Friday, June 17, 2022   /   by Bryan Baylon

June 17, 2022 Market Update

Those who have joined the real estate market in the last 10 years may not have fully realized that the housing market is always cyclical. Every time there is a long term positive cycle, people say "this time it is different" but the cyclical nature of housing is caused by human nature, which can always be relied upon to assert itself eventually. Much harder is trying to forecast exactly when human nature will do its party trick. When times are good, greed gets the upper hand and when times turn hard, fear takes over and wrecks everything. Greed in the housing market was the primary cause of the Great Recession of 2008. Greed caused people in 2004 through 2006 to do all sorts of crazy loans with dodgy lenders and crooked borrowers equally to blame. When prices stopped moving higher (they always do stop at some point) all those loans fell apart, supposedly safe Mortgage-Backed Securities collapsed in value and fear took over the market.

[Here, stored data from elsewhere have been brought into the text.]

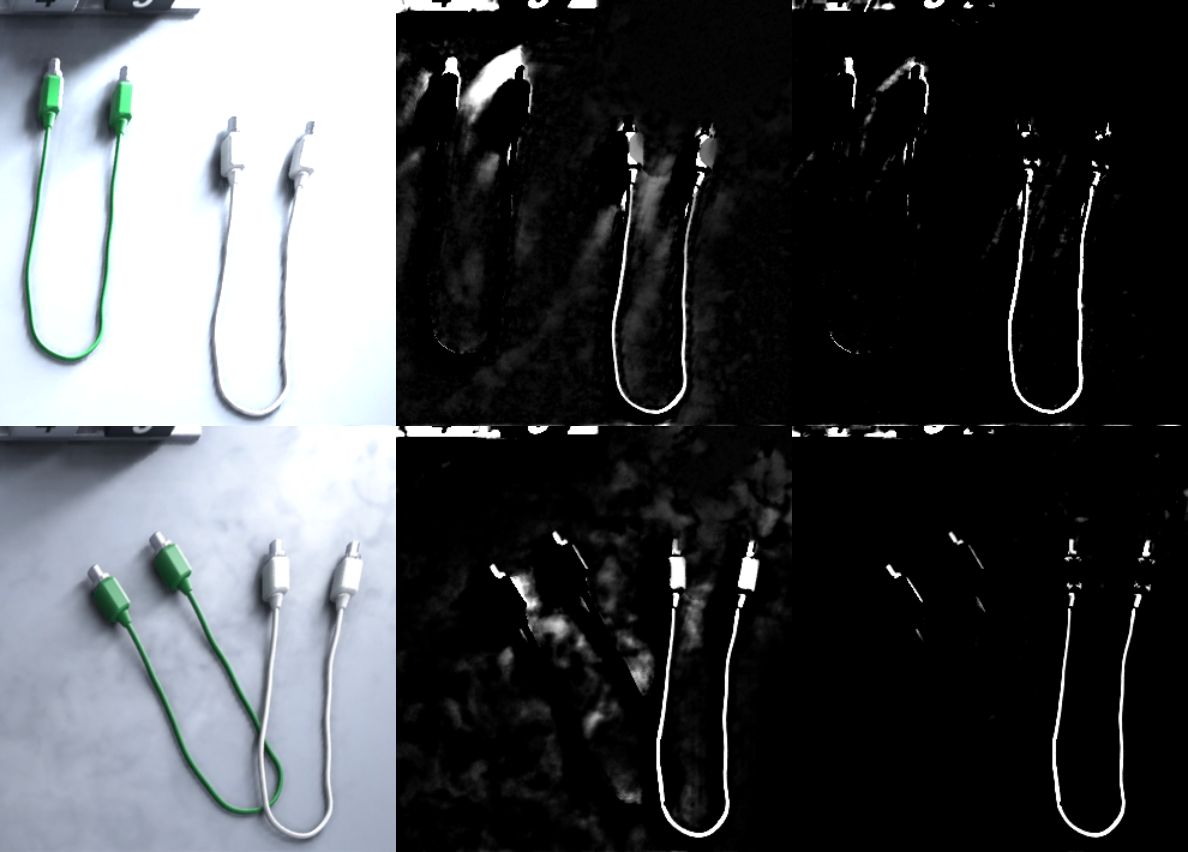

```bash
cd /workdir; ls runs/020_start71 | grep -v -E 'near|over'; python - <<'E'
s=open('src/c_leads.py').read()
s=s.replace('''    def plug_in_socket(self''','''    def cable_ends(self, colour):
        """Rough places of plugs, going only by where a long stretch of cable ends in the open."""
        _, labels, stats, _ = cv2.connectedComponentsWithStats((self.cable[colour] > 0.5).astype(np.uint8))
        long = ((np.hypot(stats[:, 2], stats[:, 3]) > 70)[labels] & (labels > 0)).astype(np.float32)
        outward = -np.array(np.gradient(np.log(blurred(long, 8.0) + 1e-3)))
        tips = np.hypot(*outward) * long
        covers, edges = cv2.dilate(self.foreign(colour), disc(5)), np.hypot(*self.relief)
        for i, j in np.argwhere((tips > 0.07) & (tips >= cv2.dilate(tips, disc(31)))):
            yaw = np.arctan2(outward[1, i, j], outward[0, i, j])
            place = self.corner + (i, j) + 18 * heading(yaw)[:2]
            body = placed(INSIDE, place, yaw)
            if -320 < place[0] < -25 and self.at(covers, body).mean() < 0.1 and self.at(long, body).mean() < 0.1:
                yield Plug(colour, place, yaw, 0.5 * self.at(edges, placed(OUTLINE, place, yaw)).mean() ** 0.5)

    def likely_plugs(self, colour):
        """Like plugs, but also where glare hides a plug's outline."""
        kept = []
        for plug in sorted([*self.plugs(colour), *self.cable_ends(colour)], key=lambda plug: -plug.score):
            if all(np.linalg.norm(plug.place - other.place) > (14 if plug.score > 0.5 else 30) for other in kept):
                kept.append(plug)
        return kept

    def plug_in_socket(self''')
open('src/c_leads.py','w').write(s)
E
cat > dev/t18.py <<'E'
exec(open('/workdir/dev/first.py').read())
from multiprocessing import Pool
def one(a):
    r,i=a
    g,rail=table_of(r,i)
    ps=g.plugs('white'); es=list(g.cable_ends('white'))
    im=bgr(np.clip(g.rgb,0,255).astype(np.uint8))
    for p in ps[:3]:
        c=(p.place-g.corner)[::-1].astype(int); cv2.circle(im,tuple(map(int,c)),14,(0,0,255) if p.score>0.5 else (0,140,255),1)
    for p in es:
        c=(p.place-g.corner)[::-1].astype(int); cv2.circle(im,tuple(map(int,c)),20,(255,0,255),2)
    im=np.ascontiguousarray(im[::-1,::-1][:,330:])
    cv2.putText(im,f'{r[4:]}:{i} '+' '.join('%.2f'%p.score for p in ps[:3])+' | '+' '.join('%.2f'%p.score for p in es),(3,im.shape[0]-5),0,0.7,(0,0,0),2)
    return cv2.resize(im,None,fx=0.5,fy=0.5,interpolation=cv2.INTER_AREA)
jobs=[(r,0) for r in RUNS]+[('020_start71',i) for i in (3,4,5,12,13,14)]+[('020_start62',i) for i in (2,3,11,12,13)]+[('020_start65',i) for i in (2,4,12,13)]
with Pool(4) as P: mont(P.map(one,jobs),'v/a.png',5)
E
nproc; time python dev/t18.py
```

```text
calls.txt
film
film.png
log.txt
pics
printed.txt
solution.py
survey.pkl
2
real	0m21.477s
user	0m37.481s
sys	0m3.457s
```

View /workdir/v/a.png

This was actually a slow moving train wreck that ran from 2004 through 2011.

The situation in 2022 is very different, yet similar in some important ways. Many people have made a lot of very large paper profits in housing over the past 10 years, without having to resort to loan fraud. Those profits have been especially large in the last 2 years. What is driving the market today is fear of those profits disappearing. If they sell now, those paper profits become hard cash, always useful when the rest of the economy is going a bit wonky. Or they can be converted into different assets using a 1031 exchange. Hard cash profits incur capital gains tax, so the 1031 exchange looks an attractive way to avoid that tax. However, if you exchange into something that is exposed to the same market risks, your profits stay at risk too. Cash can be exchanged for almost anything (not love, though). But cash itself, is still a poor vehicle to store wealth when inflation is running at close to 10%. If we were all logical, it would make some sense for everyone to stay invested in the housing market and sit tight. But we are not all logical. Fear will cause some people to sell and those people can easily spook more people and with the social media environment we now inhabit, a stampede is happening almost as soon as you realize what is going on. The promotion of disaster stories gets a lot of clicks and clicks reward the poster no matter how untrue their content might be. You could say it is logical to be fearful, because fear is highly contagious.

Fear of the market going down can become a self-fulfilling prophecy. If there is a stampede, injuries occur. An orderly exit is almost impossible to engineer. Human nature makes everyone want to do the same thing at almost the same time.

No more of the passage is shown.